La rebelión de Aisha, Talha y Zubair no llegó muy lejos; entre otras cosas, los dos compañeros del Profeta andaban un poco a leches entre ellos para definir cuál de los dos debía prevalecer sobre el otro. Los ejércitos de ambas facciones se encontraron en lo que la tradición conoce como la batalla del Camello, que, a pesar de ello, no tuvo nada que ver ni con el tabaco rubio ni con la grifa. Tuvo lugar el 8 de diciembre del 656, seis meses después de la muerte de Osmán y de los aplausos a Alí en la mezquita. Parece ser que Zubair lo vio sobaco de grillo muy pronto y que decidió huir de la batalla; pero lo pillaron no muy lejos y lo pasaportaron. Talha, por su parte, murió en la batalla. Supongo que la batalla se llama del camello porque se montó una gorda alrededor del camello que llevaba la litera donde iba Aisha. Alí ordenó que fuese descargado. Aisha, ella misma herida en un brazo, se echó a los pies de Alí. Éste decidió enviarla de vuelta a Medina, escoltada por su primo Abdullah bin Abbas. Finalmente, regresó a La Meca, pero se le prohibió cualquier actividad pública. Lo que le quedó de vida yo creo que lo vivió un poco como Juana la Loca.
A pesar de haber conseguido prevalecer, para Alí seguía siendo un problema la justa demanda de los parientes de Osmán en el sentido de que el asesinato de su pariente fuese adecuadamente castigado. Alí, sin embargo, sólo podría llevar a cabo esa justicia en el caso de que consiguiese un poder efectivo sobre todo el imperio califal, lo cual pasaba por que Muawiya, el gobernador de Siria, se le sometiera sin protestar. Pero Muawiya era un hueso muy duro de roer. Al contrario que otros gobernadores, no era un parvenu llegado desde el stronghold mequí; él, sin llegar a ser un siriaco 100%, tenía muchos vínculos con la sociedad siria; y, lo que es más importante, había creado desde cero el ejército siriaco, por lo que soldados y mandos no le eran leales a otro que él; y a Alá, claro.

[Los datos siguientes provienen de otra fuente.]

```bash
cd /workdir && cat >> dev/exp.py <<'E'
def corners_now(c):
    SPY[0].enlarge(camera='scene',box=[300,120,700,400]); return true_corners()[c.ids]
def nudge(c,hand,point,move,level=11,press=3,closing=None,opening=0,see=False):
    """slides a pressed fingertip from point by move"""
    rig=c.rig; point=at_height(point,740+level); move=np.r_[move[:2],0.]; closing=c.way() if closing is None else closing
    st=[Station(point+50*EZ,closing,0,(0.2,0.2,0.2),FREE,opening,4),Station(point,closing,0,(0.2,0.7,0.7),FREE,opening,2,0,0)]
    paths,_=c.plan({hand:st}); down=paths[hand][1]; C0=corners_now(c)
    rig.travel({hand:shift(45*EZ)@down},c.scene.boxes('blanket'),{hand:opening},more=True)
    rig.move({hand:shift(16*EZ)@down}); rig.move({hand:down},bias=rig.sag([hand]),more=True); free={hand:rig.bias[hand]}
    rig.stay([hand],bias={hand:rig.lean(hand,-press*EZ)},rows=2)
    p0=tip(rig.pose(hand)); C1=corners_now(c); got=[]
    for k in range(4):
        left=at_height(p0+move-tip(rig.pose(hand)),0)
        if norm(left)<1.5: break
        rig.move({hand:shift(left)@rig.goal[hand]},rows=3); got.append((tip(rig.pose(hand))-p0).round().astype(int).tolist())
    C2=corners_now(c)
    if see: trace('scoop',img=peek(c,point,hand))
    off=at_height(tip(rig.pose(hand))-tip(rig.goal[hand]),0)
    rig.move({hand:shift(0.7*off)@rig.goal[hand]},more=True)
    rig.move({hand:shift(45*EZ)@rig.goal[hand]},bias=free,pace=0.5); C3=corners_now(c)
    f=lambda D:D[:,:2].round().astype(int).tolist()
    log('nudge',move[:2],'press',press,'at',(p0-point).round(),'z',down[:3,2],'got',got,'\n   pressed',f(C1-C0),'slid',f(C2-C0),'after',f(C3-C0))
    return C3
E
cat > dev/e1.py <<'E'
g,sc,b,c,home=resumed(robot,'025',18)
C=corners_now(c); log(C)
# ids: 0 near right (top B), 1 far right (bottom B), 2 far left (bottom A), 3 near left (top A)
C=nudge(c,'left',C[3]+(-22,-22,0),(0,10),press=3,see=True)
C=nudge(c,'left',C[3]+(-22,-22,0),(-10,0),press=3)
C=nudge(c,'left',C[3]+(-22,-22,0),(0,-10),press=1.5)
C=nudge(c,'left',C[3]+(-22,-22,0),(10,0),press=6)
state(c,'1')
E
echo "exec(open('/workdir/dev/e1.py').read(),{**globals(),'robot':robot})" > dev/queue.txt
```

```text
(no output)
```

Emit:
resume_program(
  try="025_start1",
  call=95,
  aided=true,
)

Cuando Muawiya contestó que los cojones, pues, a Alí se le puso enfrente en ejército de creyentes en el Corán mejor organizado del mundo y más baqueteado pues, al fin y al cabo, eran ellos quienes guardaban la frontera entre musulmanes y cristianos bizantinos. De hecho, el gobernador de la Gran Siria hizo algo más: responsabilizó a Alí del asesinato de Osmán; vino a decir, pues, que Alí no quería castigar el asesinato del anterior califa porque para hacerlo habría tenido que hacerse un Froilán, esto es, dispararse a sí mismo. Muawiya propuso que los asesinos fuesen al maco y que, una vez presos, se abriese una shura (ya se sabe, una consulta; no confundir con la sharia, que es otra cosa; ni con una fetua, que con el tiempo ya veremos lo que es) en la que, de todas formas, defendía que los sirios deberían ser la voz más escuchada. Muawiya se dedicó a pasear por Siria la camisa con la que había muerto Osmán, manchada con su sangre, para encabronar al personal, al tiempo que reclamaba de Alí el apresamiento de los asesinos.
Para Alí, eso era un problema. Yo, personalmente, no creo que Alí estuviese implicado en el asesinato de su predecesor; es algo que no cuadra ni con lo que hizo antes, ni con lo que haría después. Pero sí es cierto que entre los conspiradores había gente que le era muy parcial. Malik al-Asthar, por ejemplo; que era, por así decirlo, el representante de Alí en Kufa. Asimismo, Alí era también cercano a Mohamed, el hijo de Abu Bakr. No era hijo de Alí, pero sí hijastro, puesto que Alí, al morir Abu Bakr, había tomado por esposa a Asma, viuda y madre de Mohamed, que entonces tenía dos años. Fue un matrimonio político con el que Alí trataba de sustantivar el fin de las viejas diferencias entre su familia y la de Abu; pero el hecho es que había convertido a quien era considerado por todos el ejecutor de Osmán en pariente suyo.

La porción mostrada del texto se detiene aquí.